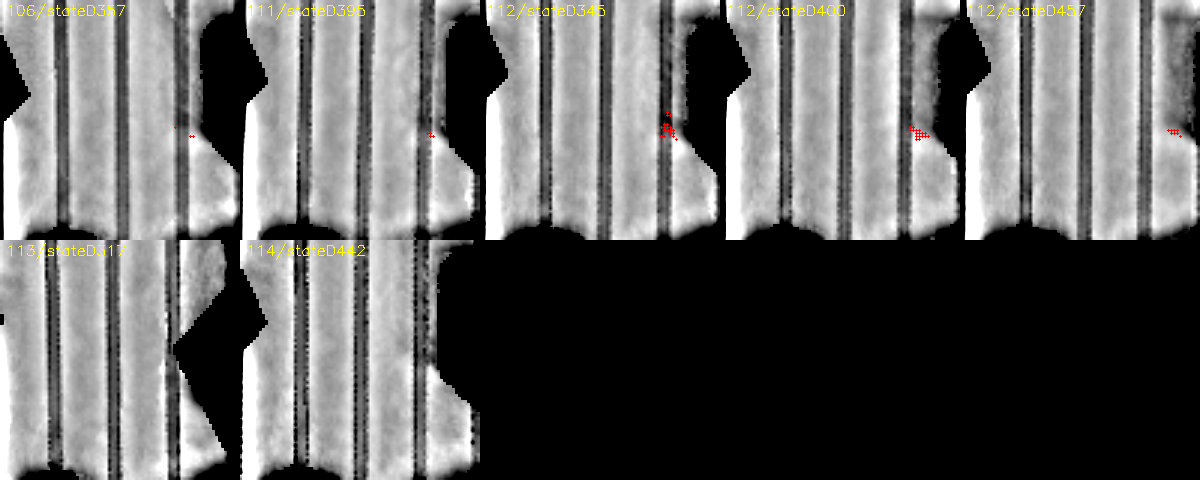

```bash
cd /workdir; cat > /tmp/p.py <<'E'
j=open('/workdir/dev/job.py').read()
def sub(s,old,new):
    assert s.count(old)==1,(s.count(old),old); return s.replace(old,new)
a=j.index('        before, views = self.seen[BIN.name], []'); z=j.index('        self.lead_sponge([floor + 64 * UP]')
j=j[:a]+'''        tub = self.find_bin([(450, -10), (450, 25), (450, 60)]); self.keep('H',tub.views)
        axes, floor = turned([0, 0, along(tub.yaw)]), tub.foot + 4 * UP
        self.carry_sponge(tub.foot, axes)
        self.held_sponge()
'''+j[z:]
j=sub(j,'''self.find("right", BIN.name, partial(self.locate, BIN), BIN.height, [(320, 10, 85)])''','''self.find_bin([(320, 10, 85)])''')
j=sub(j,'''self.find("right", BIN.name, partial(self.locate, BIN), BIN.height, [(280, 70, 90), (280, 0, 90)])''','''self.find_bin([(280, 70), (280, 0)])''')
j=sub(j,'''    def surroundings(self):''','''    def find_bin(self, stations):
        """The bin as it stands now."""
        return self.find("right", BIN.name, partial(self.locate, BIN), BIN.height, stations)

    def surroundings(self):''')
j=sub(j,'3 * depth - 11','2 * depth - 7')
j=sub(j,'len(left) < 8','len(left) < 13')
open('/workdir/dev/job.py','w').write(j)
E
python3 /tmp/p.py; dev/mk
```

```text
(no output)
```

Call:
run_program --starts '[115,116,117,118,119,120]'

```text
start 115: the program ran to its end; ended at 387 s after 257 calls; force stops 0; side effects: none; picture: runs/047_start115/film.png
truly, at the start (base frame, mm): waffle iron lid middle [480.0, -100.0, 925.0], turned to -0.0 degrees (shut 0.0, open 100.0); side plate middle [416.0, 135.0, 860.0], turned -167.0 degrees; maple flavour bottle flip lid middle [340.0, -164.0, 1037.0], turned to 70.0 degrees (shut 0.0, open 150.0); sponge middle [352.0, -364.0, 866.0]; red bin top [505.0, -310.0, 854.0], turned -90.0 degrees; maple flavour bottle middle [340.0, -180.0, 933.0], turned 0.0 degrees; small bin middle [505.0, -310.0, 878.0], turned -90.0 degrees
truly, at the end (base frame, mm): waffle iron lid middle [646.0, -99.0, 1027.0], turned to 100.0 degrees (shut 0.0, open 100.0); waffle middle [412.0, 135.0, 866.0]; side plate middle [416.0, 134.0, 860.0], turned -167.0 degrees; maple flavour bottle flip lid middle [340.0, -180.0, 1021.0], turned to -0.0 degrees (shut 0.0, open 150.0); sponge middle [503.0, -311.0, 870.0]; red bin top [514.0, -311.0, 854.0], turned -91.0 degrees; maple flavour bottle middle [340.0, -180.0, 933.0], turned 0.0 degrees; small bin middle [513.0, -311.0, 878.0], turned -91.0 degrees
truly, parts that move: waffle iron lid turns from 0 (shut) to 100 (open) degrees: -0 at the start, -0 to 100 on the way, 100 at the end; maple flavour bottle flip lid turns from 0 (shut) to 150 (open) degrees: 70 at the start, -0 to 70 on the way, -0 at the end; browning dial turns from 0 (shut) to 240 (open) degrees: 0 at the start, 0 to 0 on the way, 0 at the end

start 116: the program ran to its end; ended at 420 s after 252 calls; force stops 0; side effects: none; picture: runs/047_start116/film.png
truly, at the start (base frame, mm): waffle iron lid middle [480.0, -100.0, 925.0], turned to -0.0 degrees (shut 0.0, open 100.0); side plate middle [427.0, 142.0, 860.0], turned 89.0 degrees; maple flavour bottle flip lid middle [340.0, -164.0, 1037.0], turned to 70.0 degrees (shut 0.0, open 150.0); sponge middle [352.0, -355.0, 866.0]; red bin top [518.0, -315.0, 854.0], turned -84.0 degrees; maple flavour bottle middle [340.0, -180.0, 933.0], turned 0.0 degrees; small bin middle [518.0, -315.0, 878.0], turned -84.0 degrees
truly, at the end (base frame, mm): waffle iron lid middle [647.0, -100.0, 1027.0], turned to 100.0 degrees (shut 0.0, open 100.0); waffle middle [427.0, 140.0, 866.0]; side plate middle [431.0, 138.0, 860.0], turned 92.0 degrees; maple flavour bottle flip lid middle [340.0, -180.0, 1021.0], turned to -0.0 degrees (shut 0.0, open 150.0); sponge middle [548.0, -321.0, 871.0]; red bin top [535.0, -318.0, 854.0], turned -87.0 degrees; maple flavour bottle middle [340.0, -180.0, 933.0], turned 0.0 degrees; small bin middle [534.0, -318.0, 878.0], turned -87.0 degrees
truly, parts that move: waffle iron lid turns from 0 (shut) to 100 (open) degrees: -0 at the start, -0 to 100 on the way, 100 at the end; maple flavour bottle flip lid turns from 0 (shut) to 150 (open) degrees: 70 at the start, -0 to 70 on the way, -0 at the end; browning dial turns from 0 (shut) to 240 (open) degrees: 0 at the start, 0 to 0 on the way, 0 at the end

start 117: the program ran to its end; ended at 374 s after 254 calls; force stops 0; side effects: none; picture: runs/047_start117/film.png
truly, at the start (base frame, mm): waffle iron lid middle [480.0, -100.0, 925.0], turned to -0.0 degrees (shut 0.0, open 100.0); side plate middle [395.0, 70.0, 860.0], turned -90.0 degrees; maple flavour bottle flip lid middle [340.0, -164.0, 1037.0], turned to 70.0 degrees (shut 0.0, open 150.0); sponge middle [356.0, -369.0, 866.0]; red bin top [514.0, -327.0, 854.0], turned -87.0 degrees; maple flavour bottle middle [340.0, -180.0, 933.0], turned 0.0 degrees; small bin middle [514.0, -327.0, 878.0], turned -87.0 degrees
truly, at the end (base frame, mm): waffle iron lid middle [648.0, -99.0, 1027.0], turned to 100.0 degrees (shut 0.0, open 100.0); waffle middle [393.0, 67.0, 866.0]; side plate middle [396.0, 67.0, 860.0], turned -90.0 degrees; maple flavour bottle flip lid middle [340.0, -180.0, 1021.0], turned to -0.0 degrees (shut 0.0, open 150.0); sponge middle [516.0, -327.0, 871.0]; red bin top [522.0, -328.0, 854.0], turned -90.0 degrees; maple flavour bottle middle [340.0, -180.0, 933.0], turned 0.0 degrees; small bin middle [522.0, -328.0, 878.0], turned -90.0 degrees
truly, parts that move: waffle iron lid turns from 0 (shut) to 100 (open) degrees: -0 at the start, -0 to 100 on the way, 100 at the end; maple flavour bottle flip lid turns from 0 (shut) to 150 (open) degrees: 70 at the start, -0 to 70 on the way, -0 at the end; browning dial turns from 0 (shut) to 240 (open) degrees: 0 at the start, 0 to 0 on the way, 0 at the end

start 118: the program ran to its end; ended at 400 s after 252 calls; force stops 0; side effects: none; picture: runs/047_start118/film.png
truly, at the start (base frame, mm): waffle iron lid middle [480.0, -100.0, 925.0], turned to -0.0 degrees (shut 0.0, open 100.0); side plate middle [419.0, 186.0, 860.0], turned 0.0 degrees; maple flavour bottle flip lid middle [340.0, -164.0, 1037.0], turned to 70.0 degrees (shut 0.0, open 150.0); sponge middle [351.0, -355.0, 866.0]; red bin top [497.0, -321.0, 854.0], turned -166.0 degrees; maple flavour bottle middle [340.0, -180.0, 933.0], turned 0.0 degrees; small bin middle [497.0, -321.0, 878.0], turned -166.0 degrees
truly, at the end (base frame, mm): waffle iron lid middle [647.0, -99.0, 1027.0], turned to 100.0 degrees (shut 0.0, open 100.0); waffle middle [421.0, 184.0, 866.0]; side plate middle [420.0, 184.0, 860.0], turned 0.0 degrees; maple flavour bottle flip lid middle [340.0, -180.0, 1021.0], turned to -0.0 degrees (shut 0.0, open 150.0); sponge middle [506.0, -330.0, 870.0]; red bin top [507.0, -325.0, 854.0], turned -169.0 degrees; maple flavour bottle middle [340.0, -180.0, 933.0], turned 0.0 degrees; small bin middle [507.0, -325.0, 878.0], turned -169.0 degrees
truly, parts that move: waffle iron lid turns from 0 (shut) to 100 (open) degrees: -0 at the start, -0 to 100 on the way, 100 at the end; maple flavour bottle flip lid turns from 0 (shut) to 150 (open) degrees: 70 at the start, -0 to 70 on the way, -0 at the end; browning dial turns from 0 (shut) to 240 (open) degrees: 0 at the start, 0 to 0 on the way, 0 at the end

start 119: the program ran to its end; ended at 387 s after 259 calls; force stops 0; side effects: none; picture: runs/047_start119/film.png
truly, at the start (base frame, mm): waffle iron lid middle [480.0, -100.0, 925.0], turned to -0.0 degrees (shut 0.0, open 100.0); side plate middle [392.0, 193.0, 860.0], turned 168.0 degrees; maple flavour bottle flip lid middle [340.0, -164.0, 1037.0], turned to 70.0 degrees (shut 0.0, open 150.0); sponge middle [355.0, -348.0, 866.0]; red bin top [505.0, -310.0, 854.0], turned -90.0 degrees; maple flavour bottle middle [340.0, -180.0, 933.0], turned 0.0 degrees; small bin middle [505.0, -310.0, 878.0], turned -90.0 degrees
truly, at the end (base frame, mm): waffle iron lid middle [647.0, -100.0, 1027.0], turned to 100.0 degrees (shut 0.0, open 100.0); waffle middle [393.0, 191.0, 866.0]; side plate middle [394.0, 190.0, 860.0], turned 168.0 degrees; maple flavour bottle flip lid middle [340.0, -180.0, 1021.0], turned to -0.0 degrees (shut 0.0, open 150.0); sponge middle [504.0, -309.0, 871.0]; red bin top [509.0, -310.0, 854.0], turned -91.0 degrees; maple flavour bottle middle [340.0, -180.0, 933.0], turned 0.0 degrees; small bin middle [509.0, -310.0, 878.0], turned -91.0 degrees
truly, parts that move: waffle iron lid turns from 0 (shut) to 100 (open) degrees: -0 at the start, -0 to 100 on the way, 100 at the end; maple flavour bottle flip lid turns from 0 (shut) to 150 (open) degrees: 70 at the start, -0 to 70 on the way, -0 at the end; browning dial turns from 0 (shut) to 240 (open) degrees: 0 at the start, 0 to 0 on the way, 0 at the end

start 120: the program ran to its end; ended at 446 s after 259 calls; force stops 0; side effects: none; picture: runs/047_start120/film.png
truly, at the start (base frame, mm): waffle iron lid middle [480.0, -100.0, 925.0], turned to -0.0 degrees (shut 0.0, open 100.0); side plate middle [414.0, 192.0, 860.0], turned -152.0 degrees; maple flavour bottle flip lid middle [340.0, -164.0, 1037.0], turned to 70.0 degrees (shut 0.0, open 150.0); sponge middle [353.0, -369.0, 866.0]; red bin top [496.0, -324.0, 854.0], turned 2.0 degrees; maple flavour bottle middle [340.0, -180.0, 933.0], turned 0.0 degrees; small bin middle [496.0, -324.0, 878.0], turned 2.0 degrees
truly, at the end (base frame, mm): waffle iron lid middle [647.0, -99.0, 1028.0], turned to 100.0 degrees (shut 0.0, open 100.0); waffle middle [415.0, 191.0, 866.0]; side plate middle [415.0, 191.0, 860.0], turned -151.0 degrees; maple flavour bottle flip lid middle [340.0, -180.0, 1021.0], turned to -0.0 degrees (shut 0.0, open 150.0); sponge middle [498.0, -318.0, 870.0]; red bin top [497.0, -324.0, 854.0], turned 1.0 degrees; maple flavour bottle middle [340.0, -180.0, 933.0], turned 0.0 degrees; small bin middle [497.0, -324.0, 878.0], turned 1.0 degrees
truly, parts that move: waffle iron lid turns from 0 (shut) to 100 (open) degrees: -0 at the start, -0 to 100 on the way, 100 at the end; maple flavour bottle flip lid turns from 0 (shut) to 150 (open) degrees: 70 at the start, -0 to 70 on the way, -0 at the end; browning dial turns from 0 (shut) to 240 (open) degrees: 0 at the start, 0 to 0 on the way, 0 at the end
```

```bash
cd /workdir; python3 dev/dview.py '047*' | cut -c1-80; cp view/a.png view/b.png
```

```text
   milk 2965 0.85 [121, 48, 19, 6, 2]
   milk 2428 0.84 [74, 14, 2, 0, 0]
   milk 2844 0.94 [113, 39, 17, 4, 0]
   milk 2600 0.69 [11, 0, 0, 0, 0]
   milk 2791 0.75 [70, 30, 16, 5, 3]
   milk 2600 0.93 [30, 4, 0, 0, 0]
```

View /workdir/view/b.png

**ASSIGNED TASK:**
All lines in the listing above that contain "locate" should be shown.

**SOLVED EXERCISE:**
j=sub(j,'''self.find("right", BIN.name, partial(self.locate, BIN), BIN.height, [(320, 10, 85)])''','''self.find_bin([(320, 10, 85)])''')
j=sub(j,'''self.find("right", BIN.name, partial(self.locate, BIN), BIN.height, [(280, 70, 90), (280, 0, 90)])''','''self.find_bin([(280, 70), (280, 0)])''')
        return self.find("right", BIN.name, partial(self.locate, BIN), BIN.height, stations)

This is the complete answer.